5. Pour refuser de renouveler le titre de séjour portant la mention « étudiant » de Mme B..., le préfet de police relève que l’intéressée ne justifie pas du caractère réel et sérieux de ses études sur le territoire français dès lors qu’elle a redoublé par trois fois et a effectué un changement de cursus. Toutefois, il ressort des pièces produites que Mme B..., inscrite en première année de licence (L 1) de géographie et aménagement à l’université Paris 8, n’a redoublé qu’au cours de l’année 2022-2023 et que si, inscrite en L 2 au cours de l’année 2023-2024, elle n’a pu valider la totalité des matières, elle a régulièrement suivi sa formation, ainsi qu’en attestent le certificat délivré par l’université pour cette année universitaire ainsi que pour la précédente. En outre, il apparaît que dès l’année 2022 puis en 2023 l’intéressée a vainement recherché via la plateforme Parcoursup une autre orientation, vers une licence en informatique. Enfin, elle est régulièrement inscrite depuis la rentrée universitaire 2024-2025 dans un établissement d’enseignement supérieur (European Business Scholl, Institut Golden Collar) où elle a validé les deux premières années d’une formation en informatique sur trois ans conduisant à un bachelor double. Les attestations délivrées par la direction de l’établissement ainsi que les lettres émanant de la direction et du chef du département informatique témoignent du sérieux et de l’assiduité de Mme B.... Ainsi et en l’état de l’instruction, le moyen tiré de l’erreur d’appréciation est de nature à créer un doute sérieux sur la légalité de la décision attaquée.

6. Les deux conditions fixées par les dispositions de l’article L. 521-1 du code de justice administrative sont remplies. Par suite, il y a lieu d’ordonner la suspension de l’exécution de la décision du 13 janvier 2026 par laquelle le préfet de police a rejeté La demande de renouvellement de titre de séjour de Mme B....

Sur les conclusions à fin d’injonction :

7. Il résulte de la suspension ordonnée au point 6 qu’il y a lieu d’enjoindre au préfet de police de procéder au réexamen de la situation de Mme B... dans le délai d’un mois suivant la notification de la présente ordonnance, et de lui délivrer, dans l’attente, une autorisation provisoire de séjour et de travail, dans le délai de quinze jours suivant la notification de la présente ordonnance. IL n’y a pas lieu, dans les circonstances de l’espèce, d’assortir cette injonction de l’astreinte demandée.

Sur les frais d’instance :

8. Il y a lieu, dans les circonstances de l’espèce, de mettre à la charge de l’Etat le versement à Mme B... de la somme de 800 euros au titre de l’article L. 761-1 du code de justice administrative.



O R D O N N E :


Article 1er : L’exécution de la décision du 13 janvier 2026 par laquelle le préfet de police a rejeté la demande de renouvellement de titre de séjour de Mme B... est suspendue.

Article 2 : Il est enjoint au préfet de police de procéder au réexamen de la situation de Mme B... dans le délai d’un mois suivant la notification de la présente ordonnance, et de lui délivrer, dans l’attente, une autorisation provisoire de séjour et de travail, dans le délai de quinze jours suivant la notification de la présente ordonnance.

Article 3 : L’Etat versera à Mme B... la somme de 800 euros au titre de l’article L. 761-1 du code de justice administrative.

Article 4 : Le surplus des conclusions de la requête est rejeté.

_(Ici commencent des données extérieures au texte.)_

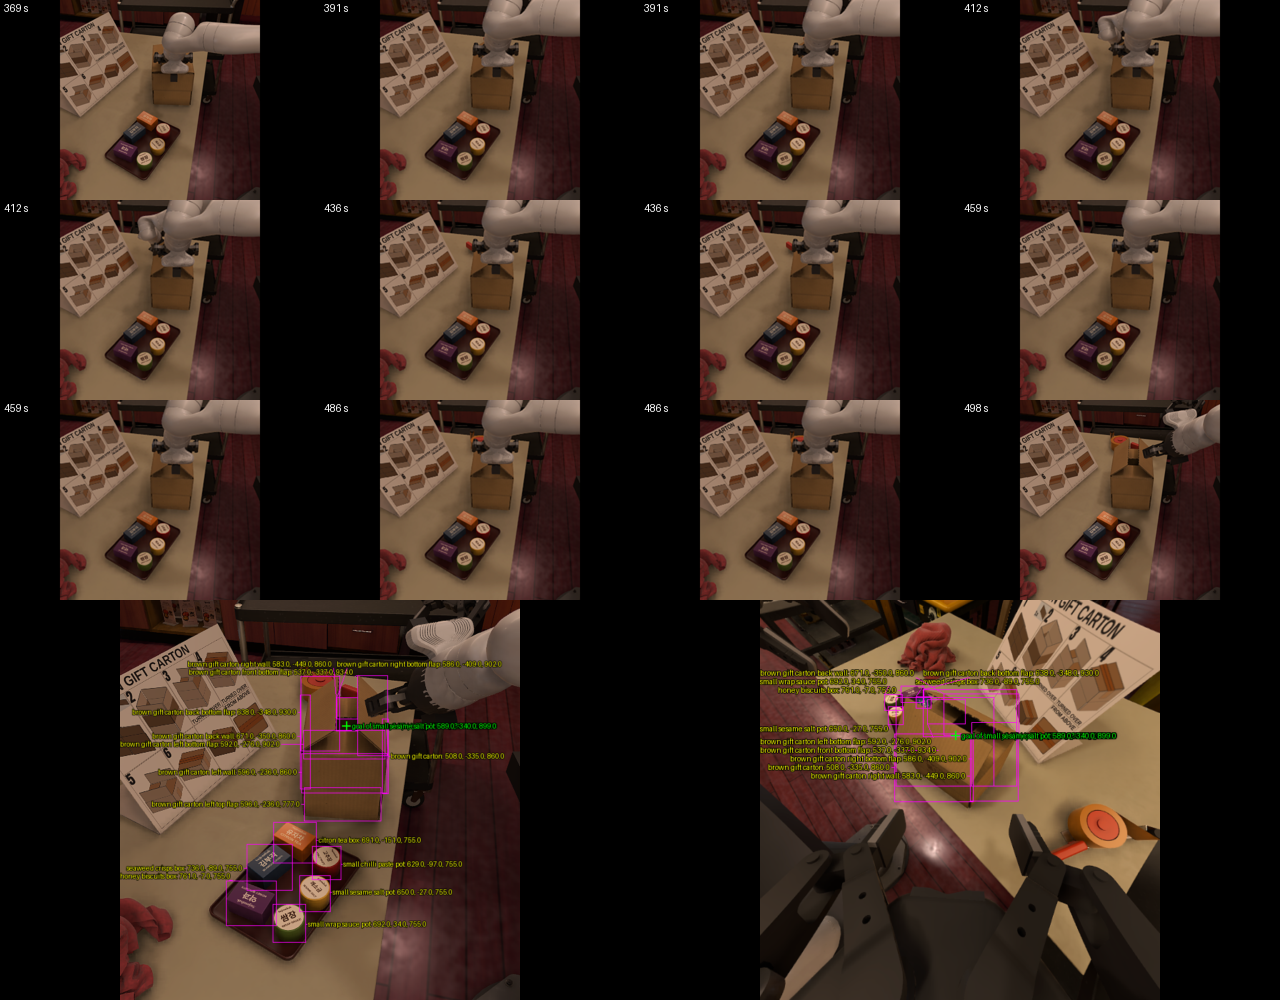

Article 5 : La présente ordonnance sera notifiée à Mme A... B... et au ministre de l’intérieur.

Copie en sera adressée au préfet de police.

Fait à Paris, le 24 mars 2026.


La juge des référés,




D. PERFETTINI




La République mande et ordonne au ministre de l’intérieur en ce qui le concerne ou à tous commissaires de justice à ce requis en ce qui concerne les voies de droit commun contre les parties privées, de pourvoir à l’exécution de la présente décision.